Install TensorFlow 2.0 GPU (CUDA), Keras, & Python 3.7 in Windows 10

At the end of this tutorial you’ll be able to train your own classifier to detect any object in real time. The tutorial is divided in three sections:

Configure an Install TensorFlow 2.0 GPU (CUDA), Keras, & Python 3.7 in Windows 10

Configure TensorFlow To Train an Object Detection Classifier

How To Train an Object Detection Classifier Using TensorFlow

Deep learning is a group of exciting new technologies for neural networks. Through a combination of advanced training techniques and neural network architectural components, it is now possible to create neural networks that can handle tabular data, images, text, and audio as both input and output. Deep learning allows a neural network to learn hierarchies of information in a way that is like the function of the human brain.

What is Deep Learning

There is very little difference between how a deep neural network is calculated compared with the first neural network. We’ve always been able to create and calculate deep neural networks. A deep neural network is nothing more than a neural network with many layers. While we’ve always been able to create/calculate deep neural networks, we’ve lacked an effective means of training them. Deep learning provides an efficient means to train deep neural networks.

What is Machine Learning

Machine learning is a method of data analysis that automates analytical model building. It is a branch of artificial intelligence based on the idea that systems can learn from data, identify patterns and make decisions with minimal human intervention.

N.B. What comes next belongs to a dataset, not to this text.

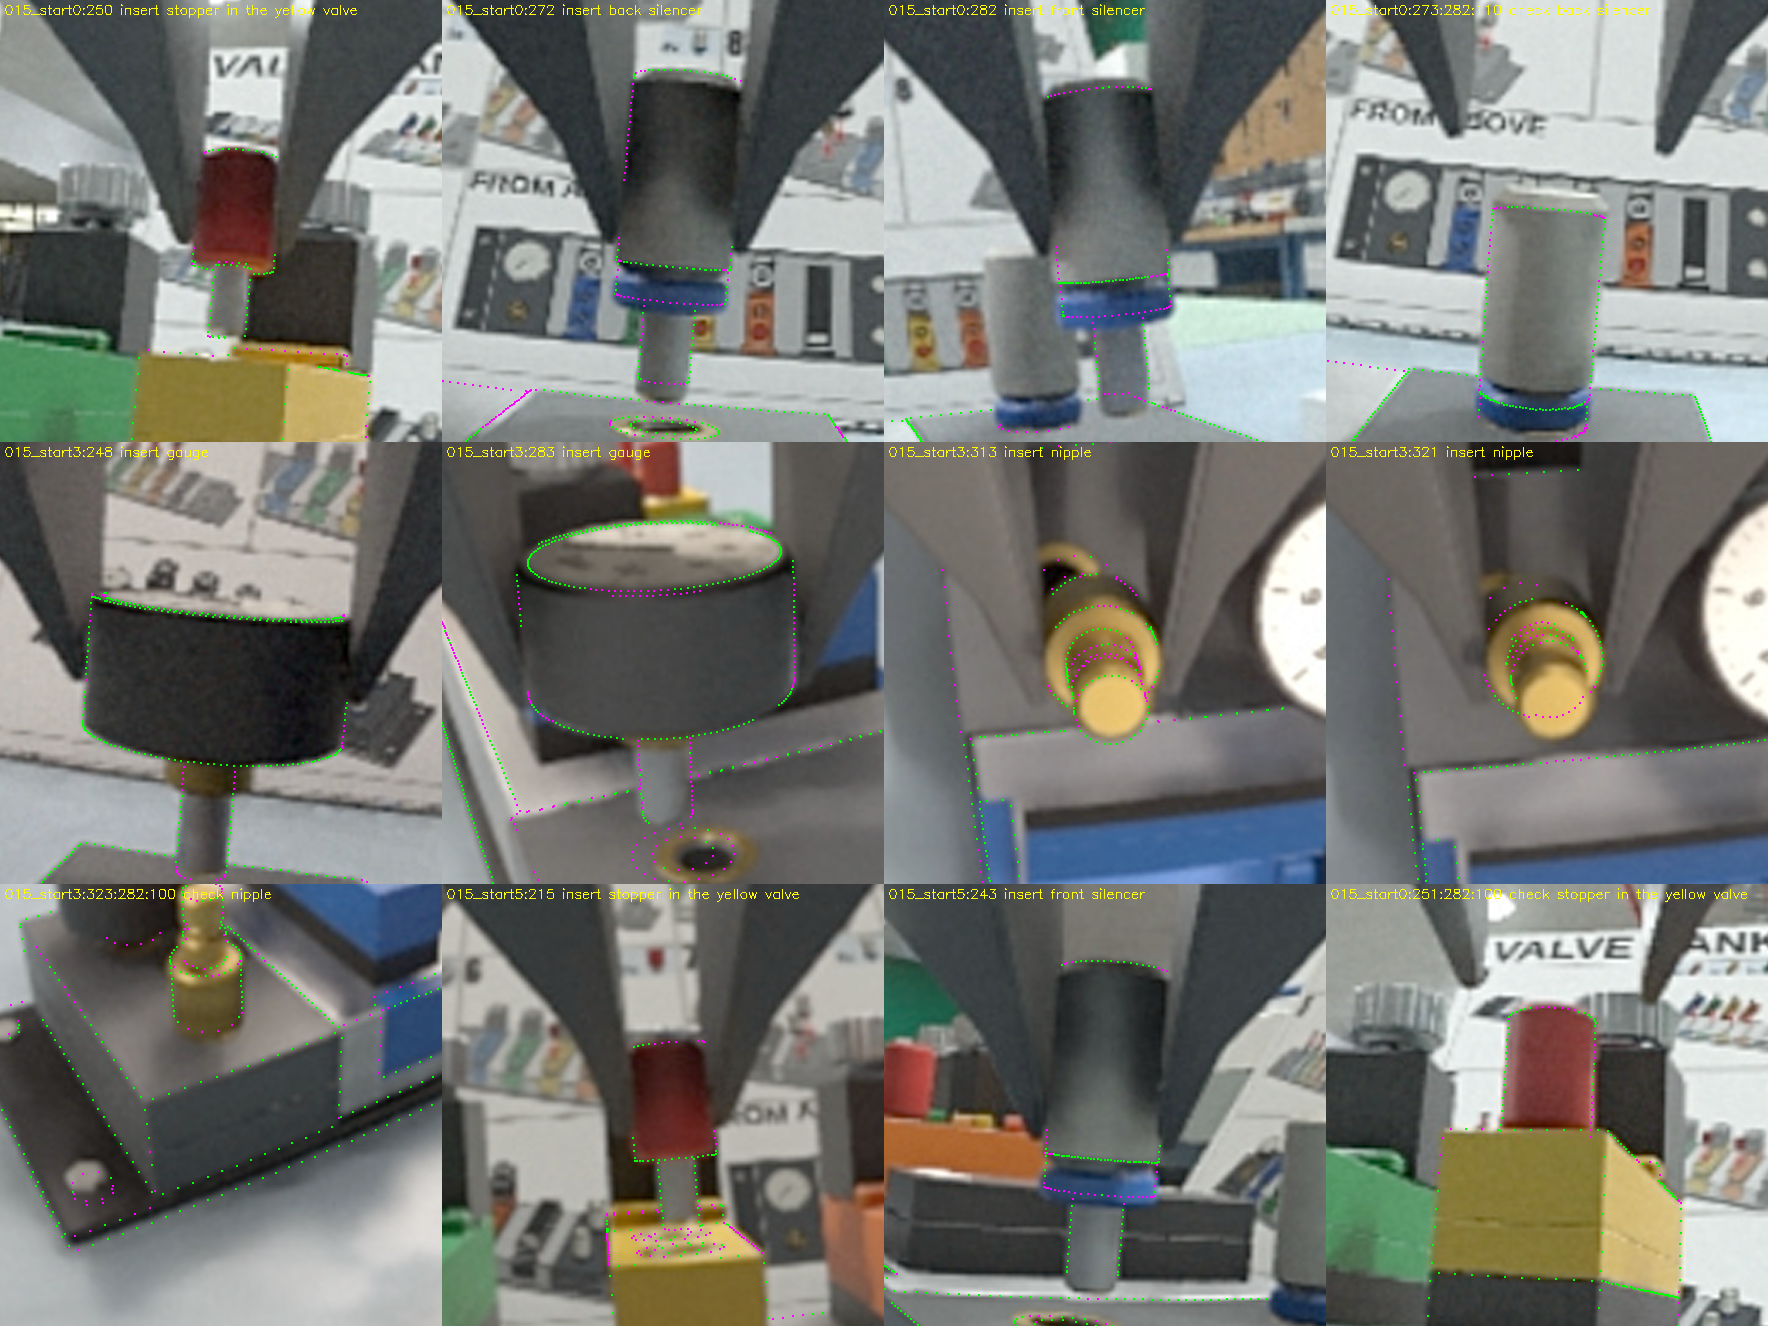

Traditional Software Development — Programmers create programs that specify how to transform input into the desired output.

Machine Learning — Programmers create models that can learn to produce the desired output for given input. This learning fills the traditional role of the computer program.

We can use machine learning to create predictive modelling, for computer vision and time series.

Predictive Modelling — Several named input values allow the neural network to predict another named value that becomes the output. For example, using four measurements of iris flowers to predict the species. This type of data is often called tabular data.

Computer Vision — The use of machine learning to detect patterns in visual data. For example, is an image a picture of a cat or a dog.

Time Series — The use of machine learning to detect patterns in time. Typical applications of time series are financial applications, speech recognition, and even natural language processing (NLP).

Regression

Regression is when a model, such as a neural network, accepts input, and produces a numeric output. Consider if you must to write a program that predicted how many miles per gallon (MPG) a car could achieve. For the inputs, you would probably want such features as the weight of the car, the horsepower, how large the engine is, and other values. Your program would be a combination of math and if-statements.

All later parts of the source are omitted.